Algunas preocupaciones empeoraban por las noches, aunque con la llegada del amanecer parecían manejables. Podían desaparecer como una pesadilla con la primera taza de café, o se podían desvanecer a medida que avanzaba el día con sus quehaceres, ya que el cerebro no tenía la menor oportunidad para ahondar en errores y en oportunidades desaprovechadas, arrepentimientos o preocupaciones por el futuro. Polly presentía que sus preocupaciones no eran de las que desaparecían fácilmente. Ojalá no hubiera horneado todo ese pan solo para molestar a Gillian Manse y, si era sincera consigo misma, para lucirse. Si no hubiera discutido con ella, la mujer podría haberla dejado tranquila y en esos momentos no estaría enfrentándose a un inminente desalojo. ¡Ay, Dios!
Aunque el dormitorio estaba helado por la falta de calefacción, se levantó, envolviéndose con el edredón de plumas, y atravesó la sala de estar dando saltitos hasta llegar a la tetera. Beber algo caliente la ayudaría. Encendería la luz y leería un libro. En realidad, haría algo que distrajera su mente de todas esas cosas y que evitara que su ridículo cerebro siguiera dando vueltas a lo mismo. Conectó el termo del agua. Tardaría dos horas en calentarse lo suficiente como para poder darse un baño, pero no le importaba; si volvía a dormirse, se bañaría por la mañana. No obstante, de alguna forma sabía que no se quedaría dormida de nuevo. Tendría que apañárselas. Al día siguiente no tenía que hacer nada. Ni tampoco al otro. Si tenía que dormir por la mañana, lo haría. Hasta Neil estaba frito, con los ojos cerrados en su cajita. Se encontraba totalmente sola.
Envuelta en el edredón, se acercó a la ventana para echar un vistazo al exterior. No había mucho que ver, pero el hecho de que los barcos pesqueros estuvieran faenando le provocaba la sensación de no estar sola, de que allí fuera, en algún lugar, Tarnie, Jayden, Archie y el resto estaban despiertos, tal vez también bebiendo té, entre las plateadas escamas y las aletas siempre en movimiento de los bancos de peces; cosiendo redes o sacando palas de hielo de la máquina para mantener fresca la carga a fin de que por la mañana llegara a los mercados de Penzance y de otros puntos a lo largo de la costa.

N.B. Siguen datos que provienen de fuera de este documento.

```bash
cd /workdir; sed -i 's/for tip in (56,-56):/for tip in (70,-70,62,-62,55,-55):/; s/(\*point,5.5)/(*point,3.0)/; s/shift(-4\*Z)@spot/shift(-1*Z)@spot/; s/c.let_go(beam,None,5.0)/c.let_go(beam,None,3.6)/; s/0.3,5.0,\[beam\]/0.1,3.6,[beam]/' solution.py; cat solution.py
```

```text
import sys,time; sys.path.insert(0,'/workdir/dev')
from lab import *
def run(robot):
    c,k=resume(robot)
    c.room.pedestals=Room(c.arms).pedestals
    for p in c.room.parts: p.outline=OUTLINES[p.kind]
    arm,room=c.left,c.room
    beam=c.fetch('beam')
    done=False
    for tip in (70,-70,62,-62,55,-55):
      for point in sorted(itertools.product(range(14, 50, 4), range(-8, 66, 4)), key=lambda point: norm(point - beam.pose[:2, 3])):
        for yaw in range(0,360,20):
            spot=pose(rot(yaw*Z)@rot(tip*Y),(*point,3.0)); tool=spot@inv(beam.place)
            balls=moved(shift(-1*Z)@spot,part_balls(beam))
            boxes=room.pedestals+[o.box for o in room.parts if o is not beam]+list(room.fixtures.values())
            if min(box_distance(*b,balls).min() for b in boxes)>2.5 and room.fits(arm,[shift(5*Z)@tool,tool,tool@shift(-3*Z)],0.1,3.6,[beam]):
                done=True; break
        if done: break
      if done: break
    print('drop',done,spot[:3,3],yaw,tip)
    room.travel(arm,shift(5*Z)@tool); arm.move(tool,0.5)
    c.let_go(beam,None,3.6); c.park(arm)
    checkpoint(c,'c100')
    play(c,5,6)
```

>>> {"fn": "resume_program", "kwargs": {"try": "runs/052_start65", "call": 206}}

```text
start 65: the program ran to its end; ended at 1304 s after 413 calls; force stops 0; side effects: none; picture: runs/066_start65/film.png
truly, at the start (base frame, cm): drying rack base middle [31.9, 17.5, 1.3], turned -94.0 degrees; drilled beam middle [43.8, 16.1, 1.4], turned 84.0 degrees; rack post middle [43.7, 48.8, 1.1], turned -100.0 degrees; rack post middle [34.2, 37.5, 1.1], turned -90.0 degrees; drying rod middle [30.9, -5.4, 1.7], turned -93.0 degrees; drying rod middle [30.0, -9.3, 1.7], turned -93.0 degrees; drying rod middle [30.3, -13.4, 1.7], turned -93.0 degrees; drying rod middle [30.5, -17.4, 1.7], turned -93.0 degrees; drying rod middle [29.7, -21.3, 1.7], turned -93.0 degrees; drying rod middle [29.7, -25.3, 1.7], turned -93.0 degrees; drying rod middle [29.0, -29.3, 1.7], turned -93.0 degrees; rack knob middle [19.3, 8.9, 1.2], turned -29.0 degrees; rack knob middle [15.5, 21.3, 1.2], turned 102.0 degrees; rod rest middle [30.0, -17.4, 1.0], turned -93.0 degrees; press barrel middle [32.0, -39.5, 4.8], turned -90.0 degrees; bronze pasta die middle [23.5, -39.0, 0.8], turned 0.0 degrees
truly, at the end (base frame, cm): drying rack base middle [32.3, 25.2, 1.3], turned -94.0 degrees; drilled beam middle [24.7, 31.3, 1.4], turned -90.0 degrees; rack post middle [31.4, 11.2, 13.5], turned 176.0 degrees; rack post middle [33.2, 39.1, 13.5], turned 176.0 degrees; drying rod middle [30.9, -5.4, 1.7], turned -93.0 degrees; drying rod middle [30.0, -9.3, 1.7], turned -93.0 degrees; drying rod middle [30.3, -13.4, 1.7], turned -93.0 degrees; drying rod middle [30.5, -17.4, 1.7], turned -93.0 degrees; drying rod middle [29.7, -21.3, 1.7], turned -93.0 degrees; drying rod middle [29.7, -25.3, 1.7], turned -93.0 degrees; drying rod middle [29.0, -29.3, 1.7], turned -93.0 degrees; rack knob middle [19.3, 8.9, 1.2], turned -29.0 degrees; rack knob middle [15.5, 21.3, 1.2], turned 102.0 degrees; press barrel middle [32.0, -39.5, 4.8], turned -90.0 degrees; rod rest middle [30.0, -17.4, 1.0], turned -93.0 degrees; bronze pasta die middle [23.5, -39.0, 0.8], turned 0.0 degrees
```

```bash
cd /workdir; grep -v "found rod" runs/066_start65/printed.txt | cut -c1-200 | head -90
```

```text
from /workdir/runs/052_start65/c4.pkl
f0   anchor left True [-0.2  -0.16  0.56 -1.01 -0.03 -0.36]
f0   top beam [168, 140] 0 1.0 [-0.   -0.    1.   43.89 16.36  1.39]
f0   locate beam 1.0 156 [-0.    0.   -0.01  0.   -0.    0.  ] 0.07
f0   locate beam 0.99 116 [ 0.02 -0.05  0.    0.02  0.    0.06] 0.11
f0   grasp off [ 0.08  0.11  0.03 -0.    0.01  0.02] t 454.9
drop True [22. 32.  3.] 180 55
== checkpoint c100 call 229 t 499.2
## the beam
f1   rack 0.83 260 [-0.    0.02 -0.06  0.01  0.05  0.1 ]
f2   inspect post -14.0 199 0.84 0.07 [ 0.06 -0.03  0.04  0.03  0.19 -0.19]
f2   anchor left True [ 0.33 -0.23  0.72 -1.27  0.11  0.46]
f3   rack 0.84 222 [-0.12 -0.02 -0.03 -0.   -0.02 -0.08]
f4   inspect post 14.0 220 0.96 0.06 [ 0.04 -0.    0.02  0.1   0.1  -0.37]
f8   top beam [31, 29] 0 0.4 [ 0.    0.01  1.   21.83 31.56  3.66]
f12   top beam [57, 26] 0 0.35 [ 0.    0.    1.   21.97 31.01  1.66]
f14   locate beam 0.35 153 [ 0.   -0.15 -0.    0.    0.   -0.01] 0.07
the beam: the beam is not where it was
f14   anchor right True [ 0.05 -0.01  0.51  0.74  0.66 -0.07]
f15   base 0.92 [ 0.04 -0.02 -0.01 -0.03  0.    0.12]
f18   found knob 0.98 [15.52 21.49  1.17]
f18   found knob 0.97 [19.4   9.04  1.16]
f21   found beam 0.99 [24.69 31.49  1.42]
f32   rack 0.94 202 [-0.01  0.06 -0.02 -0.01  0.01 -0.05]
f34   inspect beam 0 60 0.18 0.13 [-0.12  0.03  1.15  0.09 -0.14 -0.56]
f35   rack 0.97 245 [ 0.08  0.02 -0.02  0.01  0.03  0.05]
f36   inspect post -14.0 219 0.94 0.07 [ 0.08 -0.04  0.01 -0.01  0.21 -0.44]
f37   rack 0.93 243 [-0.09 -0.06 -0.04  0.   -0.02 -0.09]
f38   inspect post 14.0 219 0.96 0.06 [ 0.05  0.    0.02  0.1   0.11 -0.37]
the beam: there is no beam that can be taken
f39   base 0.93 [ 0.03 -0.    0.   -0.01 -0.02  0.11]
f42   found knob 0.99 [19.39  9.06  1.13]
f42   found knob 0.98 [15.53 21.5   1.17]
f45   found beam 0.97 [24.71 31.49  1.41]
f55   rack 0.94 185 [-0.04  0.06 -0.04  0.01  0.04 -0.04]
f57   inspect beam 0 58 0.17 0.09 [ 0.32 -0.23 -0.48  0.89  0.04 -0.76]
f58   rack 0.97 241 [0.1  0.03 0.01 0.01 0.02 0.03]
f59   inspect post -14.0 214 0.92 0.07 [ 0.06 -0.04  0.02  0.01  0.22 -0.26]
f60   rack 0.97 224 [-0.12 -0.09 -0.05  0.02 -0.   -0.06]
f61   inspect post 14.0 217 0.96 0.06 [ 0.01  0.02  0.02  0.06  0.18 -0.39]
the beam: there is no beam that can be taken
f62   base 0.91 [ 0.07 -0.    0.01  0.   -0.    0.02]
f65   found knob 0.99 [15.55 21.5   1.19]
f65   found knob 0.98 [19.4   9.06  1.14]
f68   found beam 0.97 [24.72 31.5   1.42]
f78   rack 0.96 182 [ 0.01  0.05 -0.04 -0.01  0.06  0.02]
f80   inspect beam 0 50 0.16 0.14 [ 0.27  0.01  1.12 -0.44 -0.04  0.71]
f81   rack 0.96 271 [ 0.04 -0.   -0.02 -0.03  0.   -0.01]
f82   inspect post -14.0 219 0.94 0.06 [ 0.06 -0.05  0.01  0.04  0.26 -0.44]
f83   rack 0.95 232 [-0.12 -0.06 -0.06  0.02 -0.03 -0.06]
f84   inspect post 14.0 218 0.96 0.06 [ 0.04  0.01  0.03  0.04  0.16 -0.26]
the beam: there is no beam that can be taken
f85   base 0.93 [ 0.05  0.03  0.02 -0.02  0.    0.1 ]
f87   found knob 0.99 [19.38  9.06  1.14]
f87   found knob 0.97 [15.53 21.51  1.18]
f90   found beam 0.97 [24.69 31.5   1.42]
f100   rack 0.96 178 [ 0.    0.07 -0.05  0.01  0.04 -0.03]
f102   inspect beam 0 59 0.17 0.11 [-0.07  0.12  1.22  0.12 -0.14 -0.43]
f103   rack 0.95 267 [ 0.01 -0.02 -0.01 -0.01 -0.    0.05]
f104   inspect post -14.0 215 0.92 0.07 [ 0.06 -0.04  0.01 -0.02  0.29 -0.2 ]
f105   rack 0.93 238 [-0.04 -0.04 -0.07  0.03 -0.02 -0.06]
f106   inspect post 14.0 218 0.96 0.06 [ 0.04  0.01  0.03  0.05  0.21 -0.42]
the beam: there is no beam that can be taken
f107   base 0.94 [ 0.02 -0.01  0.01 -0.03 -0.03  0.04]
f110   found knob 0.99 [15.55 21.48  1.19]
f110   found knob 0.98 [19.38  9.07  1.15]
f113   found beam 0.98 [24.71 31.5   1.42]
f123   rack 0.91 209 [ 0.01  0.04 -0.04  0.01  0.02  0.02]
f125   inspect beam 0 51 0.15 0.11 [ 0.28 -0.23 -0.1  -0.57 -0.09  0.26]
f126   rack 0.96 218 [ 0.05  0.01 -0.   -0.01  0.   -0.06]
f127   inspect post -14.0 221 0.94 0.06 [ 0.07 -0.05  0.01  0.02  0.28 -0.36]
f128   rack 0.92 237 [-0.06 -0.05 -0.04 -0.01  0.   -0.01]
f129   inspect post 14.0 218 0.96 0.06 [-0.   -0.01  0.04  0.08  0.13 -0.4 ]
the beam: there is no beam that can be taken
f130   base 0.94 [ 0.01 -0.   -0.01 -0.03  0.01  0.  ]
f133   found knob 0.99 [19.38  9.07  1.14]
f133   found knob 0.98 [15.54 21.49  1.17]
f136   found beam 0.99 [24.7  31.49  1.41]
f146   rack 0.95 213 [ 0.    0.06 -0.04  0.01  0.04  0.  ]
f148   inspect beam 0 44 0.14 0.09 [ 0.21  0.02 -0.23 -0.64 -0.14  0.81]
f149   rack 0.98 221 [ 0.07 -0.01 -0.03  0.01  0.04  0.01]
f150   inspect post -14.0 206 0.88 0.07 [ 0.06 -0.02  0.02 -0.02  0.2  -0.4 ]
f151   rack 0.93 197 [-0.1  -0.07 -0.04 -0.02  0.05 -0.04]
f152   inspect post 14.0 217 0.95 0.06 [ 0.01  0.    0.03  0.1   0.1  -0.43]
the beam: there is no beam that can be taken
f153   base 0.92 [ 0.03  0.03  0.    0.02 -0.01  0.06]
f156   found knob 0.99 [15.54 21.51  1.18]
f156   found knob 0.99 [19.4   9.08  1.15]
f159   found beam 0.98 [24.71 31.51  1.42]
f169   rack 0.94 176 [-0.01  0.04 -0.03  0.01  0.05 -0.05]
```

Con todo lo que tenía en la cabeza, se le había olvidado la ridícula historia de Jayden sobre el fantasma de la mujer hasta que llegó a la ventana. Cuando el haz de luz del faro la iluminó, sintió un subidón de adrenalina, pero estaba tan agotada y triste por los acontecimientos que carecía de la energía suficiente para asustarse por lo sobrenatural. Su vida real, pensó, era ya bastante aterradora.
Sus ojos se ajustaron a la oscuridad del puerto: las piedras, el reflejo de la luna en el agua (era una noche inusualmente clara), unos cuantos coches aparcados, las farolas apagadas de la calle… y entonces la vio. Estiró el cuello y aguzó la mirada, al tiempo que el corazón amenazaba con salírsele del pecho. Allí estaba. Una figura, en la misma posición que la otra vez, de pie en la muralla, completamente inmóvil mientras miraba el mar como si fuera una estatua.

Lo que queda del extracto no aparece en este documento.